А я поднялся на второй этаж, в комнату к своим товарищам, и успокоил их, сказав, что встреча эта не опасная, Жак просто нищий дурак, который мне во всем о спутниках поверил. И Рамонет с его охраною уснули спокойно — в отличие от меня, который до рассвета маялся об Адемаре и пытался разговаривать с Господом. Но Господь, как чаще всего бывает в молитвах таких недостойных христиан, молчал и вместо ответа показывал мне рассветные алые облака в щели ставен, как некогда предлагал Иову взглянуть на ликование утренних звезд, иней небесный и громоносные молнии, полагая Самого Себя достаточным ответом.

* * *

Перед отплытием самый опытный из нас, купец Арнаут, долго объяснял насчет кораблей. Из нашей компании приходилось передвигаться по морю только старшему рыцарю; а наш мы с Аймериком и Рамонетов опыт исчерпывался мелким речным судоходством, вроде этого вот спуска по Луаре. Я уже мнил себя великом мореходом, оттого что умудрился уронить в Луару свою широкополую шляпу, на которую временно променял шлем. Но море, как выяснилось, готовило испытания пострашнее.
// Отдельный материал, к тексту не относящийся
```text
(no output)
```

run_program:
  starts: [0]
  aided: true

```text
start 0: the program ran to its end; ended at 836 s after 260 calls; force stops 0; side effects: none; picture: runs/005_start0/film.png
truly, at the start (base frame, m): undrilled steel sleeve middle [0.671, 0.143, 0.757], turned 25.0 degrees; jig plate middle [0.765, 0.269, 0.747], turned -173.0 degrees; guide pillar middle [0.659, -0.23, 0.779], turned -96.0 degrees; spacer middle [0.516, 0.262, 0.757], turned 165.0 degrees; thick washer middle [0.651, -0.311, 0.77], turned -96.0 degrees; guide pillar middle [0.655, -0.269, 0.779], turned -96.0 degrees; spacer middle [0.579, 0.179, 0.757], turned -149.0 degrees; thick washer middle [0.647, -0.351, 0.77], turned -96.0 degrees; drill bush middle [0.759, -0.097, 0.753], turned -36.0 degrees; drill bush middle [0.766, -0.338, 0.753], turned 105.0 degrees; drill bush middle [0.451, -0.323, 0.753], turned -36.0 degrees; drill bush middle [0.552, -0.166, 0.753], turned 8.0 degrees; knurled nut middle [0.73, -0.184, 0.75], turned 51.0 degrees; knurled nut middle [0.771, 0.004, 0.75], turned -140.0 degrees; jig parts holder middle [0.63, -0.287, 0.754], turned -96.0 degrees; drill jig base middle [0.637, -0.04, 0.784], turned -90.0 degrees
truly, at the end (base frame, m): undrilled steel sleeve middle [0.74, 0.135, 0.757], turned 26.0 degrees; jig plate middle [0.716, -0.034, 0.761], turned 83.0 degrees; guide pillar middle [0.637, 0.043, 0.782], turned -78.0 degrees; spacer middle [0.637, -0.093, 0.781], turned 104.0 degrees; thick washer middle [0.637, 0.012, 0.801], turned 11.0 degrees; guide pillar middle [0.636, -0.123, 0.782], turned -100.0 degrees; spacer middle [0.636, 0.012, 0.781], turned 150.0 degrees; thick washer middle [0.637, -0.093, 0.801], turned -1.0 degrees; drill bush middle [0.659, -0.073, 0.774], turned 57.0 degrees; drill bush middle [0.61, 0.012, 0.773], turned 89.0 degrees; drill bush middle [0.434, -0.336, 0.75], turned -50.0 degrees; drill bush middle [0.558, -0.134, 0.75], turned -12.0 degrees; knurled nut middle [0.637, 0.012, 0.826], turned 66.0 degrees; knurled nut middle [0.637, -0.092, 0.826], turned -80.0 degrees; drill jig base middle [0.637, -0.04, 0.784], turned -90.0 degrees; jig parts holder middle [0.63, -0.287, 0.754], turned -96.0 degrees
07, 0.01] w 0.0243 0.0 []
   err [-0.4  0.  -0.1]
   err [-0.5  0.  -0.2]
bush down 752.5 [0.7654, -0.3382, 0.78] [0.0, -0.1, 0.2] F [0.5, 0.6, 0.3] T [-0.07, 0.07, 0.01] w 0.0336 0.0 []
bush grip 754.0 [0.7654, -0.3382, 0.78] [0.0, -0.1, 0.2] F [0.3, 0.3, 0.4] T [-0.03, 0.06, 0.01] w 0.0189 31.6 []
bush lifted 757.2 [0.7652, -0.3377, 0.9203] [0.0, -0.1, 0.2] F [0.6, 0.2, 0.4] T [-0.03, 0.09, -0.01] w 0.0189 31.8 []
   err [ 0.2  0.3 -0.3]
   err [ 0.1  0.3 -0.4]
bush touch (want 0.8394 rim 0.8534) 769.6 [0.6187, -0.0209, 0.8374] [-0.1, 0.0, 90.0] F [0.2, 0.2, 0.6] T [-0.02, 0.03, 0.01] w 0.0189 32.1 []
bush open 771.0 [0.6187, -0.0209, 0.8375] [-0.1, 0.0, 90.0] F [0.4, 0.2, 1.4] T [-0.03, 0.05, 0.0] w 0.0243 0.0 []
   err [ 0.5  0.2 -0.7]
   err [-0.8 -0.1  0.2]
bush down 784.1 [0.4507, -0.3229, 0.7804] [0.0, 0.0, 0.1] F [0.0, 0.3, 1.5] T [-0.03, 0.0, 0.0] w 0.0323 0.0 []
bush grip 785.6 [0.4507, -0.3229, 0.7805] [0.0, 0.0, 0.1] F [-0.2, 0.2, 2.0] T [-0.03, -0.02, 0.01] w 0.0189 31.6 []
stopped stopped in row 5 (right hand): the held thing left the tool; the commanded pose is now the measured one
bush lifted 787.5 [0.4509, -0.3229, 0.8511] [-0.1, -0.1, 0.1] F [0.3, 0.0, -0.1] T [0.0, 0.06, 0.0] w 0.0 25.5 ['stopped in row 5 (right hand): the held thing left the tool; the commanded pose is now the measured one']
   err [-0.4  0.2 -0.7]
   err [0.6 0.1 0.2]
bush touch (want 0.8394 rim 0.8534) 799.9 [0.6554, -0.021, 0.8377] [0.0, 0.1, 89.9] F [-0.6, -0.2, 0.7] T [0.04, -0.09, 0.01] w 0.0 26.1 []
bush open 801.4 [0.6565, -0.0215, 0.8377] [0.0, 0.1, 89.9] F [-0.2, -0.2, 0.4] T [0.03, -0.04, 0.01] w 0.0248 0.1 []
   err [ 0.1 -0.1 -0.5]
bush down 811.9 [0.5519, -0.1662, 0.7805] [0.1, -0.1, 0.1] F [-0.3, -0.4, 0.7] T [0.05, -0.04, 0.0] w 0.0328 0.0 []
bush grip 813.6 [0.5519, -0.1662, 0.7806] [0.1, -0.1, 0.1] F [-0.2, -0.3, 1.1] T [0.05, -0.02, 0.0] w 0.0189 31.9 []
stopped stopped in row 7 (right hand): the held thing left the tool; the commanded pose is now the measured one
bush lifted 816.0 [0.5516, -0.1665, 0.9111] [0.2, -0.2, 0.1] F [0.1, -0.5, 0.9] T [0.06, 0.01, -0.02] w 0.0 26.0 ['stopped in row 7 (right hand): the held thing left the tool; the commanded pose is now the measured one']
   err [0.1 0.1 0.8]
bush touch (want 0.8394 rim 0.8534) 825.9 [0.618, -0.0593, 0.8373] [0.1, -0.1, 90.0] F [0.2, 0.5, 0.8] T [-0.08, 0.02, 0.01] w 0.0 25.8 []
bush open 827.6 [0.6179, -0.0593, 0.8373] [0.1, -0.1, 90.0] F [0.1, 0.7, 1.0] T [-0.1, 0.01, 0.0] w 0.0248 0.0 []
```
Мы купили места на бретонском торговом судне «Сен-Гильдас», самом раннем из возможных. Двоим из нас — а именно купцу Арнауту и Рамонету — удалось заполучить места в верхнем «замке»: так звалась постройка на носу корабля, где находились удобные комнаты, каюты. Наш принц должен был делить каюту с еще троими купцами, кроме Арнаута; и то нам, можно сказать, повезло, потому как двое пассажиров, отец и сын, уже занесенные в корабельный реестр «Сен-Гильдаса», накануне отплытия отказались от мест и остались на берегу. Что-то у них случилось, что они не смогли плыть, а на их места устроились Арнаут с Рамонетом.

Знал бы нотарий, выдававший нам «билеты» — кусочки пергамента с нашими именами и местами — с попечителем какой высокой особы он препирался, настаивая на плате за питание по су с человека! Но имя нашего принца должно было сохраняться в тайне до самой Большой Бретани, вот и торговался купец Арнаут, вот и пришлось им радоваться, что хоть две кровати в каюте нашлось, а нам с обоими рыцарями предстояло провести время плавания — почти двое суток — на верхней палубе, завернувшись в плащи. Мы узнали, что такое корабельное «место»: это участок дощатой палубы, достаточный, чтобы пассажир мог улечься и вытянуть ноги так, чтобы не заехать по другому пилигриму. Нам с рыцарями выпало устроиться рядом, плечо к плечу, мне средним, Аймерику крайним — возле борта (чем он впоследствии был доволен). Даже между палубами, где помещали пилигримов поудачливей, для нас не нашлось свободного местечка. Впрочем, мы не роптали. После рассказов мастера Арнаута о морской болезни, думалось мне, наверное, лучше оказаться поближе к борту!